Checkpoints are essentially snapshops of a simulation. You would want to use a checkpoint when your simulation takes an extremely long time (which is almost always the case) so you can resume from that checkpoint at a later time with the DerivO3CPU.
First of all, you need to create a checkpoint. Each checkpoint as saved in a new directory named ‘cpt.TICKNUMBER’, where TICKNUMBER refers to the tick value at which this checkpoint was created. There are several ways in which a checkpoint can be created:
- After booting the gem5 simulator, execute the command m5 checkpoint. One can execute the command manually using m5term, or include it in a run script to do this automatically after the Linux kernel has booted up.
- There is a pseudo instruction that can be used for creating checkpoints. For example, one may include this pseduo instruction in an application program, so that the checkpoint is created when the application has reached a certain state.
- The option --take-checkpoints can be provided to the python scripts (fs.py, ruby_fs.py) so that checkpoints are dumped periodically. The option --checkpoint-at-end can be used for creating the checkpoint at the end of the simulation. Take a look at the file configs/common/Options.py for these options.
While creating checkpoints with Ruby memory model, it is necessary to use the MOESI hammer protocol. This is because checkpointing the correct memory state requires that the caches are flushed to the memory. This flushing operation is currently supported only with the MOESI hammer protocol.

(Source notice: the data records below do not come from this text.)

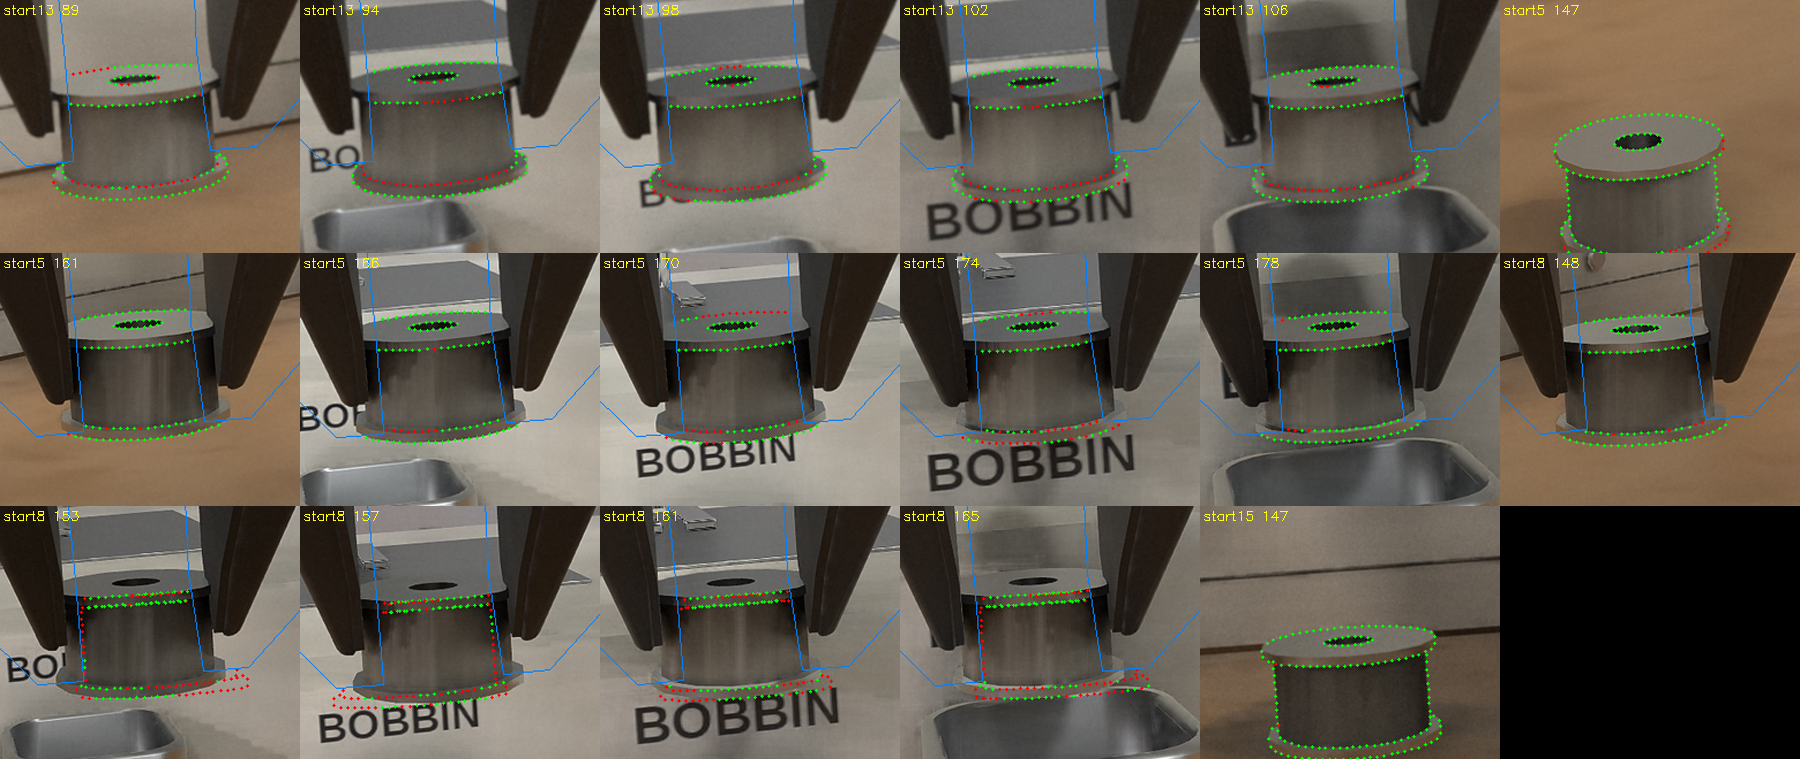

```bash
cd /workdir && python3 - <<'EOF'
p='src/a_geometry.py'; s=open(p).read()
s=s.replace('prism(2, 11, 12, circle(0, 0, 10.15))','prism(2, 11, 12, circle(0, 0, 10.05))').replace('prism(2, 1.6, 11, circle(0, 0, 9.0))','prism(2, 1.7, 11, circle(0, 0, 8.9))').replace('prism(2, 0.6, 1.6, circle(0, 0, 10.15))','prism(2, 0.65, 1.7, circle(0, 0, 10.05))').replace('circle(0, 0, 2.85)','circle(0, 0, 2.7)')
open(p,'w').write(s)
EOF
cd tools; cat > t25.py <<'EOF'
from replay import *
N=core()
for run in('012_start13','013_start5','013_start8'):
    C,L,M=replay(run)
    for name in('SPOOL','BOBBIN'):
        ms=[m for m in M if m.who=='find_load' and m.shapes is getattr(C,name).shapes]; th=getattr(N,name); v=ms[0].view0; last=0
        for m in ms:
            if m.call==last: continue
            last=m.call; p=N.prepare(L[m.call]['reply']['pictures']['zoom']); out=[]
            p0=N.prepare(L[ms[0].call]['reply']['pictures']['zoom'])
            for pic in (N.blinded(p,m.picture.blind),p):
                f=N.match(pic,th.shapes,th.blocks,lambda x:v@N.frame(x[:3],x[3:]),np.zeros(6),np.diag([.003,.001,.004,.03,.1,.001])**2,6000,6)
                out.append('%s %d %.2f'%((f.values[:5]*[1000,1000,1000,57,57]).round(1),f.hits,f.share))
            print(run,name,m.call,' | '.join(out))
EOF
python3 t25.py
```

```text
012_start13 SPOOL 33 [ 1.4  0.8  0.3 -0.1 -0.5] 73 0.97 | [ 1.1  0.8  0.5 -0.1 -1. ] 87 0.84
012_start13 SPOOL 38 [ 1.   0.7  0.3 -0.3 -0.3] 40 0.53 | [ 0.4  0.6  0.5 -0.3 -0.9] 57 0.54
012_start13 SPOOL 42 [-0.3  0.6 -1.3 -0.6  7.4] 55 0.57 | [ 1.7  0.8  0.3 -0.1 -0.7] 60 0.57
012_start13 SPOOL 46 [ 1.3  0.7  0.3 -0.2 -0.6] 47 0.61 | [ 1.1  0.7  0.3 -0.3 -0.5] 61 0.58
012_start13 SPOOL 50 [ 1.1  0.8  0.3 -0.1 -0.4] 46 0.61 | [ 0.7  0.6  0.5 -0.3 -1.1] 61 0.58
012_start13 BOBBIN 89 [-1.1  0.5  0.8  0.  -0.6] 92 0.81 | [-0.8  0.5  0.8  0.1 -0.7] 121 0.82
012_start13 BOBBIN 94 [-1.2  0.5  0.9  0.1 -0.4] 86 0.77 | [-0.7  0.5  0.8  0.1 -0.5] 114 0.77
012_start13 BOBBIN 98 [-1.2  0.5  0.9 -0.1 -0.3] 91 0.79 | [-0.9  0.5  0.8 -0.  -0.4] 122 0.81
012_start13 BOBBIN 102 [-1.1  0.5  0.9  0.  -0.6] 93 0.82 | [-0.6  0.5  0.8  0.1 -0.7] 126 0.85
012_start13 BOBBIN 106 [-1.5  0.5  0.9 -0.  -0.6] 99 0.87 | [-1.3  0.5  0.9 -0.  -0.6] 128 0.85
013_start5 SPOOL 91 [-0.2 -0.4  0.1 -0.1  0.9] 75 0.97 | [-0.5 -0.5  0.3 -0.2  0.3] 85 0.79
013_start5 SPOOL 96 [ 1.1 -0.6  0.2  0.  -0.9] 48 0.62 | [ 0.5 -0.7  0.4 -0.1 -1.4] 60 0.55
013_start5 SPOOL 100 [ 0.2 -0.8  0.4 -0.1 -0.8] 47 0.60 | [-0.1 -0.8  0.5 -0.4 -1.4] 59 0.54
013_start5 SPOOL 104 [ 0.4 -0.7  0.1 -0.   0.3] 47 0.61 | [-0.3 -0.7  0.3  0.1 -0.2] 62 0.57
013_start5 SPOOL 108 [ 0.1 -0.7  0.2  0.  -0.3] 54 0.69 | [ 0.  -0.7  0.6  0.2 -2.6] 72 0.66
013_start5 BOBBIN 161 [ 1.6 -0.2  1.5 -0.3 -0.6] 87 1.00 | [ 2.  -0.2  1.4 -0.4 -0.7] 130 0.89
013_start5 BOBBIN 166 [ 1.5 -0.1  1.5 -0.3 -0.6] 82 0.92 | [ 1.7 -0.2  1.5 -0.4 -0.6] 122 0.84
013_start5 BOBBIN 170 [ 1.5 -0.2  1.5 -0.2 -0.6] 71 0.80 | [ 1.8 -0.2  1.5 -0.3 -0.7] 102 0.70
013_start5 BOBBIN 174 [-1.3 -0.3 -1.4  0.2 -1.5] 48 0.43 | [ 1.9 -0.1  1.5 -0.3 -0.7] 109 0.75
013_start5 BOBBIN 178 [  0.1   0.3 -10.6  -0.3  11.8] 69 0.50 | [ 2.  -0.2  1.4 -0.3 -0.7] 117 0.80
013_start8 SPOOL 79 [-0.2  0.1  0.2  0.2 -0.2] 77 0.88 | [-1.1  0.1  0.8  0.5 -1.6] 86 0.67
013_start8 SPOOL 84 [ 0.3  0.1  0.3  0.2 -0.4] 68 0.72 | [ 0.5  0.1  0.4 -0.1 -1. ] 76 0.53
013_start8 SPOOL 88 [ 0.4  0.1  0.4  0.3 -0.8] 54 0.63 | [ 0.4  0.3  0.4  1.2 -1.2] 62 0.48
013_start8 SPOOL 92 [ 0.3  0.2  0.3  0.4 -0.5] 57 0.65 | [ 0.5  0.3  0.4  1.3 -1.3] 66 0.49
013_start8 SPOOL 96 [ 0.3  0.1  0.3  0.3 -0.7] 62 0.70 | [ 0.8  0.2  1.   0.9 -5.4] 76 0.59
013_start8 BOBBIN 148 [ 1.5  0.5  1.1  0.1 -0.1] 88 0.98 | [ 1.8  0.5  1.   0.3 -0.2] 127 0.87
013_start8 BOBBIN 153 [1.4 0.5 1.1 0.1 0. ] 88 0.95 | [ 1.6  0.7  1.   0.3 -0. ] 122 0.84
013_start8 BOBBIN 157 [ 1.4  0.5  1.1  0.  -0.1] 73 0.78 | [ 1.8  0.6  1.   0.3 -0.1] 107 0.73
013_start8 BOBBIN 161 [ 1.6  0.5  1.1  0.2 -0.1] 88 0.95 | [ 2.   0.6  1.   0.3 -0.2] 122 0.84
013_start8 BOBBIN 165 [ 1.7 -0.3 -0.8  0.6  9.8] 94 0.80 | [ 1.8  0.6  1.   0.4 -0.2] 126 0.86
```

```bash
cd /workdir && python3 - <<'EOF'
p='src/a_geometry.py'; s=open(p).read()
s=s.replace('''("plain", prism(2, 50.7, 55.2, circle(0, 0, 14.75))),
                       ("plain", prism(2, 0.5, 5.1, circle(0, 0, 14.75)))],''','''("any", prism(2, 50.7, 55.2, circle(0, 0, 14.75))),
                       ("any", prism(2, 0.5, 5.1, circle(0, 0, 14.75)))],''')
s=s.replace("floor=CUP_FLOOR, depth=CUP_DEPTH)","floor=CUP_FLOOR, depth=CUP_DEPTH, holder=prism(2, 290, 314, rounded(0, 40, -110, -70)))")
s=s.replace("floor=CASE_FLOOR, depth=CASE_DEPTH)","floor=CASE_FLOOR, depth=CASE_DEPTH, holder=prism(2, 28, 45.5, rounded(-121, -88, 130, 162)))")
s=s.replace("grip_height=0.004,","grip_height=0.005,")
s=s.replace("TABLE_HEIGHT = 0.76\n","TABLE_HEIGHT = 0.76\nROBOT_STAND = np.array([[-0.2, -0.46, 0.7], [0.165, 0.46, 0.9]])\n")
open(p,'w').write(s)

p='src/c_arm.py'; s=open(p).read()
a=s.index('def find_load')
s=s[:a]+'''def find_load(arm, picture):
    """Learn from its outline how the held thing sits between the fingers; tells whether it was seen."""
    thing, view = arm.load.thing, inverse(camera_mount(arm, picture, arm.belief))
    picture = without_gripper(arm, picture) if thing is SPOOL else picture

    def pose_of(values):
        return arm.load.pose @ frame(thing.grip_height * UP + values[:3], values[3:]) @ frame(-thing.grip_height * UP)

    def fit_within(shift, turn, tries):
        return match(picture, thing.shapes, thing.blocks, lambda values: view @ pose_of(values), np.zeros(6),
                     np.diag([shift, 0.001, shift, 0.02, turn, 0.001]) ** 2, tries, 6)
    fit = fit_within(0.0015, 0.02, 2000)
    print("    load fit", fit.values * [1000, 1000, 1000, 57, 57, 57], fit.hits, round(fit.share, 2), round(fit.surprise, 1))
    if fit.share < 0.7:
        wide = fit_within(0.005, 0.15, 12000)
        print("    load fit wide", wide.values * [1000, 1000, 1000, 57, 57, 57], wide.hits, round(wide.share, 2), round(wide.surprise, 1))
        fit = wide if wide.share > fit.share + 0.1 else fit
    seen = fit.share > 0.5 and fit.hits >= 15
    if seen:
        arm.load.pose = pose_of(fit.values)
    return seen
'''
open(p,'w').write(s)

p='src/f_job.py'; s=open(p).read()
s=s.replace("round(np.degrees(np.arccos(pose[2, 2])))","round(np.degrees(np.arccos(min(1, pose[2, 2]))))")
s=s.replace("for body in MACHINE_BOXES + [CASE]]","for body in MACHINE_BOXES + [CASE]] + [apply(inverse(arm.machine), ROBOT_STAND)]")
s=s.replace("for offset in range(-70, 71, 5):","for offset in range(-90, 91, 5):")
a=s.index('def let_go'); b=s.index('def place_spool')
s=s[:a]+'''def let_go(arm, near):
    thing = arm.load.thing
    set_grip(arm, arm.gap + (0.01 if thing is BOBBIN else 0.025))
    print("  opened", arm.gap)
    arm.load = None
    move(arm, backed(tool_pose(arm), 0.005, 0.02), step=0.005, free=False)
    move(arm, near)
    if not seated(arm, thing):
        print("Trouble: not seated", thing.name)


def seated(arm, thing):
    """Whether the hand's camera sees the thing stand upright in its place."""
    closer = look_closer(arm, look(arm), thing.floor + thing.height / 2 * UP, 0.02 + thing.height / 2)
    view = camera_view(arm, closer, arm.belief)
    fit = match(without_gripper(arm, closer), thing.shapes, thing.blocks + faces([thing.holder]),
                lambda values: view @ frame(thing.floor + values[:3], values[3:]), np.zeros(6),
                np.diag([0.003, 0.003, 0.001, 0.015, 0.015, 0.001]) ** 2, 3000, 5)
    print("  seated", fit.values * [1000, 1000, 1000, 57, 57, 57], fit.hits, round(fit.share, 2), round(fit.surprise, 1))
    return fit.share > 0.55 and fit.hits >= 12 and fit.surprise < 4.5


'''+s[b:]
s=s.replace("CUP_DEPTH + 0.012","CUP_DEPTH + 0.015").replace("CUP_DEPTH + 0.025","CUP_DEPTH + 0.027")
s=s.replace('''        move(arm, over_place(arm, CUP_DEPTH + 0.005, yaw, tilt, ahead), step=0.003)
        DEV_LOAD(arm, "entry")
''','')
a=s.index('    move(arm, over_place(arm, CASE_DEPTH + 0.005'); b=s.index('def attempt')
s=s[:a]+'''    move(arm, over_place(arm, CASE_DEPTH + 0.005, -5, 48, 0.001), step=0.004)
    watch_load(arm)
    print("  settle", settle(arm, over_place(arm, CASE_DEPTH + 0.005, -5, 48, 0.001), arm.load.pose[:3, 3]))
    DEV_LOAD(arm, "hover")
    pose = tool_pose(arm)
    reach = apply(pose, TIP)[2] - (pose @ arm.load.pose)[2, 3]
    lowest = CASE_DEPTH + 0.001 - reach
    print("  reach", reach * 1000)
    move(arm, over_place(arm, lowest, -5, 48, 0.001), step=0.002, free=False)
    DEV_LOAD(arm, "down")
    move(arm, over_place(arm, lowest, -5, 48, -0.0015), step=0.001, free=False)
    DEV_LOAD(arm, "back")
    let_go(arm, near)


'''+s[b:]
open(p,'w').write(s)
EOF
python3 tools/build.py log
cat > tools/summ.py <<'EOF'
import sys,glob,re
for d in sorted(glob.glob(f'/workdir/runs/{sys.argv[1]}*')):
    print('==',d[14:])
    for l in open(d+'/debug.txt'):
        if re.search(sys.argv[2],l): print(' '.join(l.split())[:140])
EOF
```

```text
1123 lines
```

Restoring from a checkpoint can usually be easily done from the command line, e.g.:
build/ALPHA/gem5.debug configs/example/fs.py -r N OR build/ALPHA/gem5.debug configs/example/fs.py --checkpoint-restore=N
The number N is integer that represents checkpoint number which usually starts from 1 then increases incrementally to 2,3,4…
By default, gem5 assumes that the checkpoint is to be restored using Atomic CPUs. This may not work if the checkpoint was recorded using Timing / Detailed / Inorder CPU. One can mention the option
--restore-with-cpu <CPU Type> on the command line. The cpu type supplied with this option is then used for restoring from the checkpoint.
Detailed example: Parsec
In the following section we would describe how checkpoints are created for workloads PARSEC benchmark suite. However similar procedure can be followed to create checkpoint for other workloads beyond PARSEC suite. Following are the high level steps of creating checkpoint:
- Annotate each workload with start and end of Region of Interest and with start and end of work units in the program.
- Take a checkpoint at the start of the Region of Interest.
- Simulate the whole program in the Region of Interest and periodically take checkpoints.
- Analyse the statistics corresponding to periodic checkpoints and select the most interesting section of the program execution.
- Take warm up cache trace for Ruby before reaching most interesting portion of the program and take the final checkpoint. In each of the following sections we explain each of the above steps in more details.
Annotation is required for two purposes: for defining region of program beyond the initialization section of a program and for defining logical units of work in each of the workloads.
Workloads in PARSEC benchmark suite, already has annotating demarcating start and end of portion of program without program initialization section and program finalization section. We just use gem5 specific annotation for start of Region of Interest. The start of the Region of Interest (ROI) is marked by m5_roi_begin() and the end of ROI is demarcated by m5_roi_end().
Due to large simulation time its not always possible to simulate whole program. Moreover, unlike single threaded programs, simulating for a given number instructions in multi-threaded workloads is not a correct way to simulate portion of a program due to possible presence of instructions spinning on synchronization variable. Thus it is important define semantically meaningful logical units of work in each workload. Simulating for a given number of workuints in a multi-threaded workloads gives a reasonable way of simulating portion of workloads as the problem of instructions spinning on synchronization variables.
Sampling (switching between functional and detailed models) can be implemented via your Python script. In your script you can direct the simulator to switch between two sets of CPUs. To do this, in your script setup a list of tuples of (oldCPU, newCPU). If there are multiple CPUs you wish to switch simultaneously, they can all be added to that list. For example:
run_cpu1 = SimpleCPU() switch_cpu1 = DetailedCPU(switched_out=True) run_cpu2 = SimpleCPU() switch_cpu2 = FooCPU(switched_out=True) switch_cpu_list = [(run_cpu1,switch_cpu1),(run_cpu2,switch_cpu2)]
Note that the CPU that does not immediately run should have the parameter “switched_out=True”. This keeps those CPUs from adding themselves to the list of CPUs to run; they will instead get added when you switch them in.
In order for gem5 to instantiate all of your CPUs, you must make the CPUs that will be switched in a child of something that is in the configuration hierarchy. Unfortunately at the moment some configuration limitations force the switch CPU to be placed outside of the System object. The Root object is the next most convenient place to place the CPU, as shown below:
m5.simulate(500) # simulate for 500 cycles m5.switchCpus(switch_cpu_list) m5.simulate(500) # simulate another 500 cycles after switching
Note that gem5 may have to simulate for a few cycles prior to switching CPUs due to any outstanding state that may be present in the CPUs being switched out.